For much of the 20th century, the world’s premier industrial research facility was Bell Labs, research wing of the giant AT&T telephone corporation, in Murray Hill, New Jersey. From it came many key technologies that define the contemporary world. All of modern electronics, for example, stems from the invention of the transistor by three Bell scientists, John Bardeen, Walter Brattain and William Shockley.
Bell scientists also were responsible for the laser, many of the technologies used in radio astronomy and mobile phones, wireless local area networking, information theory, the Unix operating system and the C programming language. Seven Nobel prizes have been awarded for work done at Murray Hill.
The latest of these (for physics) was presented in Oslo last week to Willard Boyle and George Smith, who on Oct. 17, 1969, were trying to come up with an idea that would stop their boss’s boss switching resources from their work to another department working on sexy new kinds of computer memory. In a discussion that lasted “not more than an hour” (as Smith later recalled) they came up with a device that changed the way we see the world. They called it a charge-coupled device, or CCD, and it developed into the sensor at the heart of most digital cameras in use today.
If you want to see the fruits of their work, log on to Flickr.com, the world’s leading image-hosting site. Launched in 2004, it was bought by Yahoo in 2005 and now holds more than 4 billion images. Since you began reading this column, more than 600 pictures have been uploaded to it, automatically resized and each assigned a unique URL. It is one of the wonders of the modern world.

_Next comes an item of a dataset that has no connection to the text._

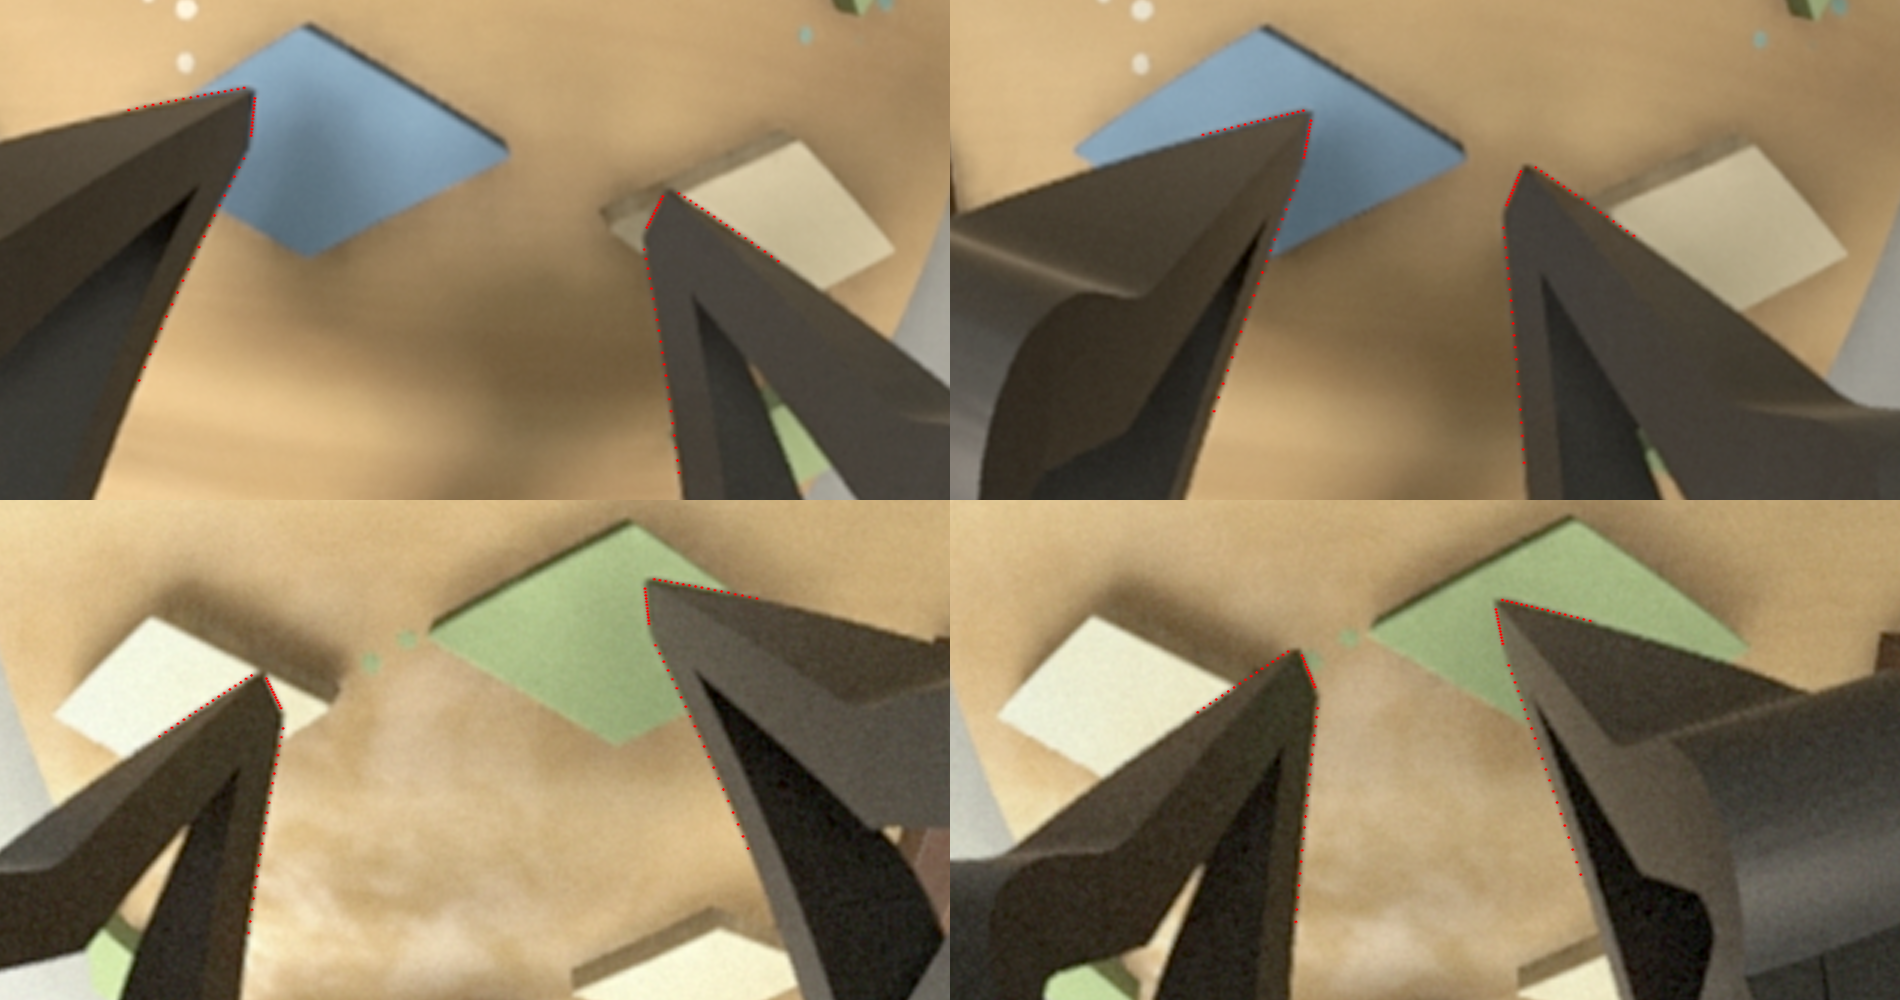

Of course you could view Flickr as a giant shoebox, in the sense that shoeboxes were traditionally the place where analogue photographs were stored. But that would be to underestimate its significance. For one thing, most images on Flickr are tagged by their owners, and one can then search for pictures tagged with a given word. A search for “Ireland,” for example, brings up more than 2 million images.
Most, as you would expect, are pretty banal — holiday snapshots, stag nights in Dublin, beach scenes, photographs of grandma with the statutory telegraph pole growing out of her head, family groups cut off at the knees and so on. But the search also reveals hundreds of terrific pictures, and a few images of staggering originality or beauty. And all are available for viewing by anyone, anywhere, with an Internet connection.
To appreciate what this means, you have to think back to film photography. Then, most of us took a camera on holidays and came back with a half-exposed roll of film that languished in the camera until Christmas, when it would be finished off with a dozen festive pictures of family, friends and uncles befuddled by drink. The film would then be taken into Jessops for processing, after which the resulting prints would be handed round whatever social circle was present — after which they would find their way into a shoebox and thence to the attic. Compared to Flickr, this wasn’t just a different world: It was a different universe.
Our present universe was made possible by what Boyle and Smith cooked up in that magical hour in October 1969. Of course it took a great deal of technical and manufacturing ingenuity to get the CCD from the crude prototypes knocked up in Bell Labs to the mass-produced sensors that now record the images that feed Flickr’s insatiable appetite. But it happened and cameras went from being expensive, delicate pieces of equipment to cheap add-on facilities for virtually every consumer device. We’ve moved from when you only carried a camera when you intended to take photographs to an era in which almost anyone with a mobile phone also carries a camera.
The big question, of course, is whether this is improving our general level of photographic skill. One would expect that it is, given that craft skills are acquired by trial and error, and digital photography enables one immediately to spot — and correct — errors. The evidence of Flickr is that the general standard of photography is improving, even when one discounts the fact that digital cameras make it difficult to take badly exposed or out-of-focus pictures. The world may be going to the dogs — but at least we are taking better photographs.